4) Balance Vision with Execution SurveyMonkey paired long-term product vision with short-term goals. 90–95% success was the sweet spot: ambitious, but human.
AI bonus: Use
Notion AI or
ClickUp AI to help break big goals into weekly action items—and automatically track progress across teams. Less overhead, more output.
5) Practice What You Preach Goldberg didn't just talk work-life balance—he lived it. Leaving at 5:30 sent a message: results > hours.
When the leader respects their time, the team learns to do the same.
What's Worked for Me (Plus Some AI Firepower) 🔒 Set a Non-Negotiable End Time Activity One of my favorite tricks is to set an important activity at the time you want to be done for the day. And one where you've committed to someone else (accountability is at risk).
It could be anything—some of my favorites include a dinner date with your partner (and/or kids), a workout with your personal trainer, or a walk with friends.

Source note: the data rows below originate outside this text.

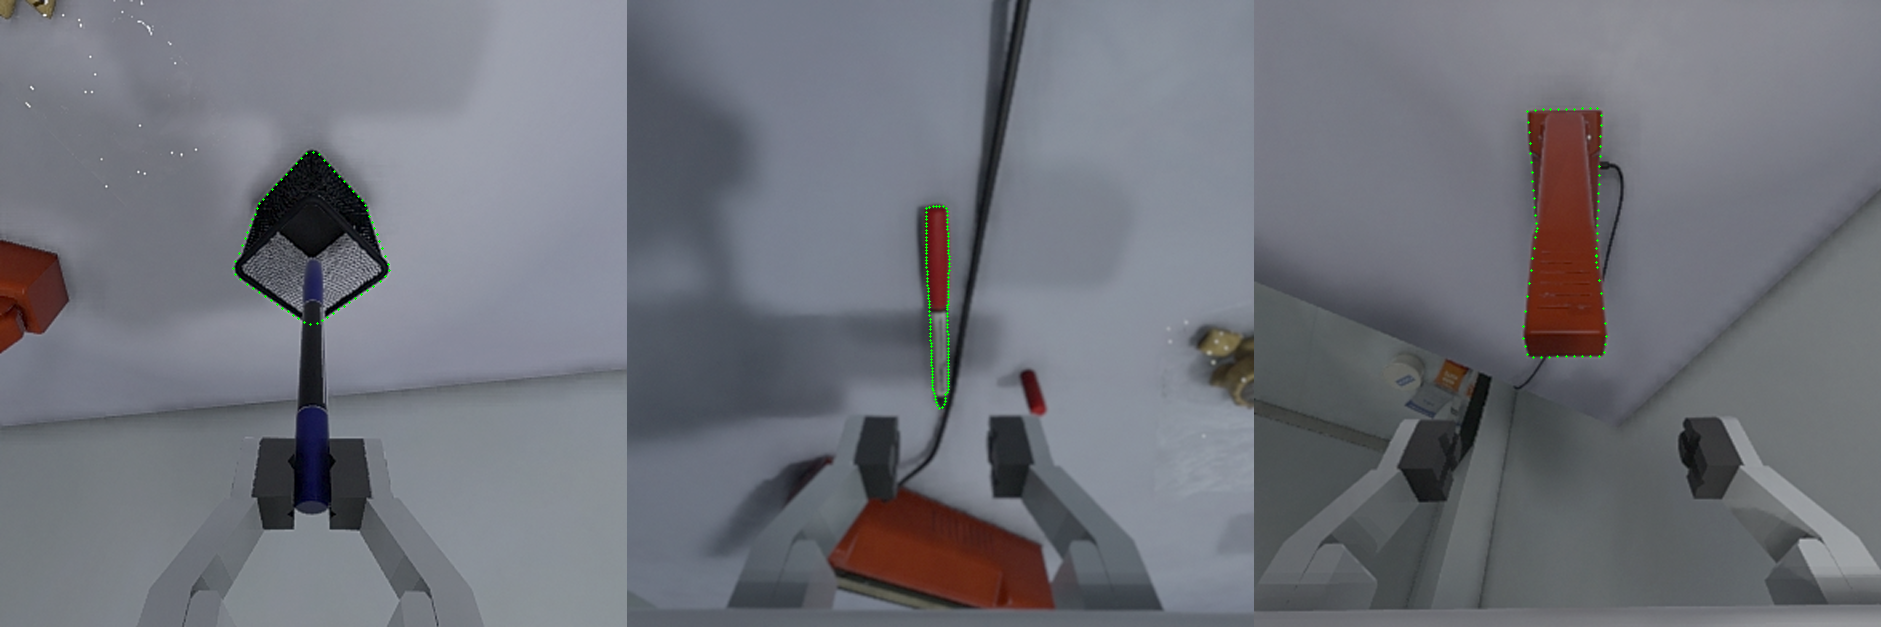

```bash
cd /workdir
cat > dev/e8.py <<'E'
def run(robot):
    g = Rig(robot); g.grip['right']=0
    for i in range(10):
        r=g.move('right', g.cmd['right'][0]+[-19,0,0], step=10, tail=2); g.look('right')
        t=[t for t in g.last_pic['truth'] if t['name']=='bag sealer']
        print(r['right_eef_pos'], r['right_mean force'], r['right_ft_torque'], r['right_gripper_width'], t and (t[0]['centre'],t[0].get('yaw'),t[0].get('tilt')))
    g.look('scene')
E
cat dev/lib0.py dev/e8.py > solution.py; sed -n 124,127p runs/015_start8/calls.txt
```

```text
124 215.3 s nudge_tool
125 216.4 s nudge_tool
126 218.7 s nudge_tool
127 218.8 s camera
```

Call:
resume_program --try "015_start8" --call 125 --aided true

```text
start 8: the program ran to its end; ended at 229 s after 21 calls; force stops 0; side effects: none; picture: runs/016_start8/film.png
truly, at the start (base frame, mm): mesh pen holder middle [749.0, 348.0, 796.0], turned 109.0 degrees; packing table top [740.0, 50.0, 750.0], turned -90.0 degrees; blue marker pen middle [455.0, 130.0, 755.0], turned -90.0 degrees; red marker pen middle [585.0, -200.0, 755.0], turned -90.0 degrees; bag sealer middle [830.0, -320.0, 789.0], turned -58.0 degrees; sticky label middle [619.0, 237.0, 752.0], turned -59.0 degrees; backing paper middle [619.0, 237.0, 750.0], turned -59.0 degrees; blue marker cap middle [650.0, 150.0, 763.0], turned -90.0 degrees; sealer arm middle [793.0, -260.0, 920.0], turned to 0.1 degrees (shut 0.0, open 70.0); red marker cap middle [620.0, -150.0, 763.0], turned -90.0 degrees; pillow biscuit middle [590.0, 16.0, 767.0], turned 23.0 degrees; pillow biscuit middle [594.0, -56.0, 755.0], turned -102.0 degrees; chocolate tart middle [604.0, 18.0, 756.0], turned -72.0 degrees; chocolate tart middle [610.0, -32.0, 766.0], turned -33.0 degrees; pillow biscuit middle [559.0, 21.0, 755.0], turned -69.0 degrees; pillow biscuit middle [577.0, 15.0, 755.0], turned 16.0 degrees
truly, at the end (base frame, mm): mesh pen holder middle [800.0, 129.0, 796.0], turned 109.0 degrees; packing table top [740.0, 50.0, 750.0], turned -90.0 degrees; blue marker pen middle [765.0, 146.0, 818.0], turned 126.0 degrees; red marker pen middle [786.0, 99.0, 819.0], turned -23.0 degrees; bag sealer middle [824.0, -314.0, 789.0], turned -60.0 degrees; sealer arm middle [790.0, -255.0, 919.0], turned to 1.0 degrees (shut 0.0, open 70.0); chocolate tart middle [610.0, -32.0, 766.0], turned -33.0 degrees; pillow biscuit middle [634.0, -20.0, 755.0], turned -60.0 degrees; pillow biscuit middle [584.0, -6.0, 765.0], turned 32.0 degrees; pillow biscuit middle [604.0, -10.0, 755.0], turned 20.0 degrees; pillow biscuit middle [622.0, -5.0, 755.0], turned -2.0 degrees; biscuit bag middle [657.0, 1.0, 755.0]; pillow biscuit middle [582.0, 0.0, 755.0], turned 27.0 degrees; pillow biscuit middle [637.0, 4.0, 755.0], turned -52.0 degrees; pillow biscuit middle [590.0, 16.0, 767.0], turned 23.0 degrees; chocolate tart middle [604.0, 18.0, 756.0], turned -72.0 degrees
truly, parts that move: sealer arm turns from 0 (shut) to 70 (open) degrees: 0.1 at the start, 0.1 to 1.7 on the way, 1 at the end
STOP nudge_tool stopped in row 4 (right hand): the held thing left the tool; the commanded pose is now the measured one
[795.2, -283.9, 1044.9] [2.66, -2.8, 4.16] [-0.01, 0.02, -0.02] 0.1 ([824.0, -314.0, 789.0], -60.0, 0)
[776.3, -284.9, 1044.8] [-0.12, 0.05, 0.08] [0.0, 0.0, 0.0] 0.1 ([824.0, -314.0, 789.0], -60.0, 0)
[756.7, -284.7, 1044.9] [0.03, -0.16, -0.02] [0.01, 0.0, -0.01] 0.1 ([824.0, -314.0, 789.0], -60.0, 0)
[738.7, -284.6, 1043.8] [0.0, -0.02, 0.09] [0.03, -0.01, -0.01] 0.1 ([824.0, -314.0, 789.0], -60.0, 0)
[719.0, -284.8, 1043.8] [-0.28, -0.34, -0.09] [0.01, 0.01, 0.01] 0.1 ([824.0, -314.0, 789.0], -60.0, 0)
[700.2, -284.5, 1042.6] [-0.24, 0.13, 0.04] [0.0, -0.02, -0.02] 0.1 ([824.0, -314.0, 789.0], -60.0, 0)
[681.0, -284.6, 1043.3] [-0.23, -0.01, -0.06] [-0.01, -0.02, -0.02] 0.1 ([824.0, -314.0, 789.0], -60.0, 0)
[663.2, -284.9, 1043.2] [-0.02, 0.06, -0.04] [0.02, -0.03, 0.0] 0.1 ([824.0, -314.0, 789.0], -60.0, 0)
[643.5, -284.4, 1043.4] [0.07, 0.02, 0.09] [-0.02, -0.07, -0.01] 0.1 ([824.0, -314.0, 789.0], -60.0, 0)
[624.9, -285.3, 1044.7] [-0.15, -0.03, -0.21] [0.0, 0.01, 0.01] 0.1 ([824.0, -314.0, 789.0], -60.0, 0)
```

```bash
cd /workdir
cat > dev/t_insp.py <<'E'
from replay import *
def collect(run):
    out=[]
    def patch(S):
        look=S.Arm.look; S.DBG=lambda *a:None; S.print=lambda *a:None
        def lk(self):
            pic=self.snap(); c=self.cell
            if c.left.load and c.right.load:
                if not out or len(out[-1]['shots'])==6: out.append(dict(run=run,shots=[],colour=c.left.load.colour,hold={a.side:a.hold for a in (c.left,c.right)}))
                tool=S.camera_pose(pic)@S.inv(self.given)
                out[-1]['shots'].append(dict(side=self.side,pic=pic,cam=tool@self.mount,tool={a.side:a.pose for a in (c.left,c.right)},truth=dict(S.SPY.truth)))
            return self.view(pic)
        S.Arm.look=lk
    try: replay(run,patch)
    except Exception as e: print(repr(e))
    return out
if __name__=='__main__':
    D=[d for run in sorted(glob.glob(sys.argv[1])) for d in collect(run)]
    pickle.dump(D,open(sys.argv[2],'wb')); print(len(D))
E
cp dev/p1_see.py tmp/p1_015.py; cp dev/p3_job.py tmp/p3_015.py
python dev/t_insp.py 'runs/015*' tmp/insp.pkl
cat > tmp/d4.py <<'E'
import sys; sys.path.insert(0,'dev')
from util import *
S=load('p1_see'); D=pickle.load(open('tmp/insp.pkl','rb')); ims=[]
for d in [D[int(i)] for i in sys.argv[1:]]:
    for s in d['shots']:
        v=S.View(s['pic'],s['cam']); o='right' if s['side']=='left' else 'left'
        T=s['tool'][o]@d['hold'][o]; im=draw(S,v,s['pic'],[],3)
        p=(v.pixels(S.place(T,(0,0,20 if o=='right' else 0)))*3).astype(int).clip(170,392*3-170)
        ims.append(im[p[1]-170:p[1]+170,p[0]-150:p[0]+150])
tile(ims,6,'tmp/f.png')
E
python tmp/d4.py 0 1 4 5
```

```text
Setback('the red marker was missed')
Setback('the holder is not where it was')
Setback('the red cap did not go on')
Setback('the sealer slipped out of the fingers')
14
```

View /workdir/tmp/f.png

The key is to make it something you can't easily blow off.
📊 Establish Scoreboards Scoreboards are essential to effectively run a business and understand how each area of your business is performing. This is a document that is updated weekly with the key metrics and performance indicators of a department or the company at-large.
By allowing a scorecard to guide you, it's easy to know what to speak about. You don't need to spend time discussing metrics that are on-track—you can immediately focus your time on the areas of the business that are off-track and need the most work.
This way it's easy to see your wins & losses, while recognizing where the opportunities for improvement lie.
AI tip: Use
Causal,
Equals, or
ChatGPT + Google Sheets to automate scorecard updates and summaries. That's fewer ops meetings—and faster course corrections.
📌 Download our
FREE GoalsHQ Notion template and create full alignment.
📥 Email at Designated Times Emails are a massive time suck. And not very important.
According to McKinsey analysts, the average professional spends 28% of their day reading and answering emails. And I think this is drastic underreporting.
Inbox = time black hole. I check mine at set times. My VA handles the rest. I never want to spend more than 60 mins/day in my inbox. And ideally never before noon.
Want next-level inbox flow? Use
Superhuman AI,
Gmail Smart Reply, or a custom ChatGPT email agent to prioritize, summarize, and even draft replies. Aim for <60 min/day total.
☀️ Protect Your Mornings I never schedule meetings or check email before noon. That block is for deep work only.
AI assist: Tools like
Motion or
Reclaim.ai protect your golden hours by auto-scheduling deep work and pushing distractions out of your prime time.
🤝 Find an Accountability Partner Finally, find an accountability partner.
This is someone who keeps you honest about whether or not you hit your goals.
The American Society of Training and Development found that people are 65% likely to meet a goal after sharing the goal with another person.
Their chances of success increase to 95% when they have ongoing meetings with their partners to check their progress. Want an edge? Use a shared
Notion doc, a Slack channel with AI reminders, or even
ChatGPT journaling prompts to keep yourself (and your partner) honest.
The TL;DR Build a business with leverage. Use AI where possible. Track what matters.
Protect your time like it's your equity. And get the hell out of the office by 5.